My Name Is Barbra
- Author: Barbra Streisand
- Language: English
- Genre: Autobiography
- Publisher: Viking Press
- Publication date: November 7, 2023
- Publication place: United States
- Pages: 970
- ISBN: 9780525429524
- OCLC: 1380998376

= My Name Is Barbra (book) =

2023 memoir

My Name Is Barbra is the autobiography of American entertainer Barbra Streisand. Released on November 7, 2023, the memoir spans 970 pages, while the audiobook, read by the author, exceeds 48 hours. Generally lauded for sparing no detail, reviews recognized Streisand as "the architect of her persona and performance."

==Background==
Jacqueline Kennedy Onassis, while an editor at Doubleday, sought to publish Streisand's memoir in 1984. Streisand rejected the offer, feeling her age of 42 was too young, with more to achieve in her future. Streisand subsequently began making notes, then started a journal in longhand in 1999.

Viking Press announced in May 2015 that they would publish the long-awaited memoir, spanning Streisand's entire life and career, which was planned for release in 2017.

==Publication==
The book's November 2023 release lacks an index, as Streisand hoped readers would engage with the book from beginning to end without browsing for specifics.
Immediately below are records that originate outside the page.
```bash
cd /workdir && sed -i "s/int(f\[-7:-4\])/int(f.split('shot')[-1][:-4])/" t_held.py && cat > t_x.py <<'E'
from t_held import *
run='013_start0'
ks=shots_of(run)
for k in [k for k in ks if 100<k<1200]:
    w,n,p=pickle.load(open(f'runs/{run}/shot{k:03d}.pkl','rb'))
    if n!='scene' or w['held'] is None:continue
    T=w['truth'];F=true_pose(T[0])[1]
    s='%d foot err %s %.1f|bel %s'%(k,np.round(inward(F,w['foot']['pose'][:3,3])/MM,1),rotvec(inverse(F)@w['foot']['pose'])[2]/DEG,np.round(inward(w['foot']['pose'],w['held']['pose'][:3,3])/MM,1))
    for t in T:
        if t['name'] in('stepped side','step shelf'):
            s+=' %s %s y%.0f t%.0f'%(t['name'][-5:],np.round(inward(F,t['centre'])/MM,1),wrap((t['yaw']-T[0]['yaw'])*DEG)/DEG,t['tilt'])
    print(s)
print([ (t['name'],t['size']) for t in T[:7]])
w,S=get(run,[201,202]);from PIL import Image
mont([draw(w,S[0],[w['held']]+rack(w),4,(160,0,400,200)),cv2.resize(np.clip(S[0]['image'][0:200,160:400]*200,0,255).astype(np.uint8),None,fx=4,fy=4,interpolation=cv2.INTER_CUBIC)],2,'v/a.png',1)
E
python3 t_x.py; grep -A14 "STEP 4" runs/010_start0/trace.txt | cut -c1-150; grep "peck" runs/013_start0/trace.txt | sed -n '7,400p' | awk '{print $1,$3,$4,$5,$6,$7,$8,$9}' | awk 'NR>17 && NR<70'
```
Streisand's audiobook recording includes ad-libs that vary from the written text, resulting in a "natural, intimate spoken narrative."

==Reception==
Before its release, My Name Is Barbra became a bestseller during presales in February 2023. Following its publication, book sales topped Amazon.com charts, with overall US sales exceeding 55,000 copies during its first week. The book debuted at #2 on The New York Times Best Seller list.

Interview magazine subsequently compiled an index to the book's contents.

Streisand's lavish accounts of wardrobe and style details spurred a dedicated fashion interview.

The self-narrated audiobook was also well received, winning the 2025 Audie Award for Audiobook of the Year as well as the Audie Award for Autobiography or Memoir, in addition to earning a Grammy nomination for Best Audio Book, Narration & Storytelling Recording at the 67th Annual Grammy Awards.